COMMENTARY: Remembering the admonition and hope of theologian Carl F.H. Henry

by Ron F. Hale, |
Ron F. Hale

JACKSON, Tenn. (Christian Examiner) — Carl F. H. Henry left us in 2003 at the age of 90; nevertheless, his enduring legacy thrives through numerous written works, lectures, and Christianity Today magazine.

I was fortunate enough to hear him speak on one occasion and having re-read his 1986 book Christian Countermoves In A Decadent Culture many times over the last two decades, I wish to share several of his observations which reveal his remarkable cultural insights.

Henry made an unforgettable assertion – one that grows more ominous with each passing year. He said:

No culture can survive in the absence of shared beliefs and values. Past civilizations have crumbled when social cohesion has vanished, and the modern nations are currently in deep trouble. Ours is the first generation in history to attempt to build a culture on naturalistic relativism.

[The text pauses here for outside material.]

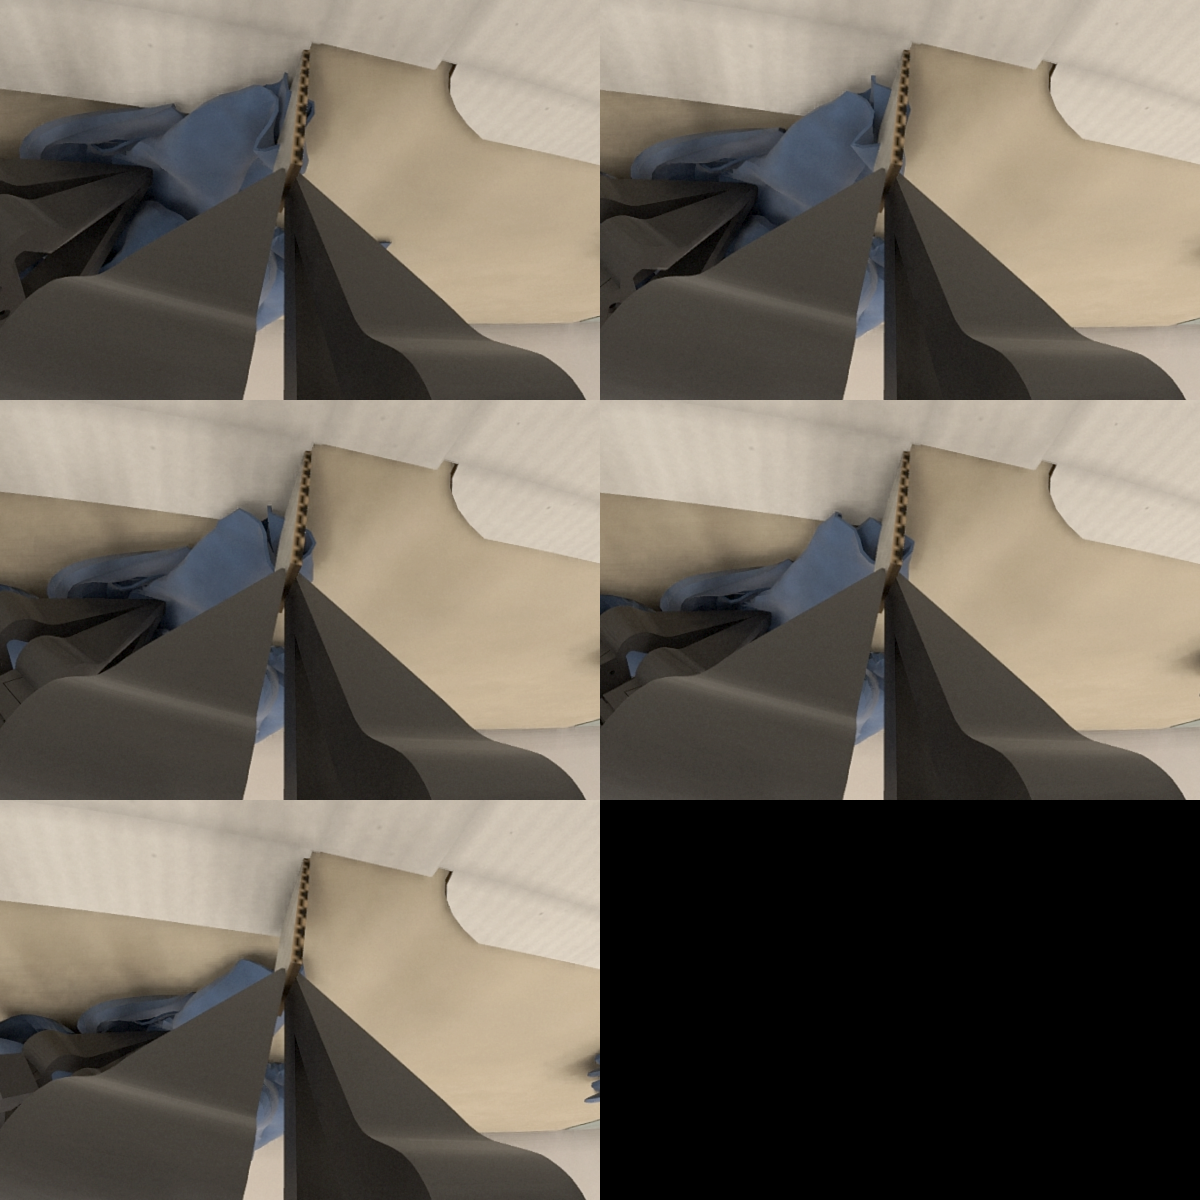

Prior to this statement, Henry reminds us of Toynbee's sentiment that every great civilization has ended in rubble and ruin and history validates the point that every great world power sooner or later becomes second-rate.

As a 1953 product of the baby-boom, my childhood was blessed with the peace and prosperity paid for in blood, bullets, and bombs by the WWII generation.

In six years, they cut the heads off two totalitarian serpents — a Japanese emperor that was worshipped as a living god and a Nazi monster who spouted a glorious vision of making Germany great again. Our G.I.'s returned, went to work, and didn't talk much about saving the entire world.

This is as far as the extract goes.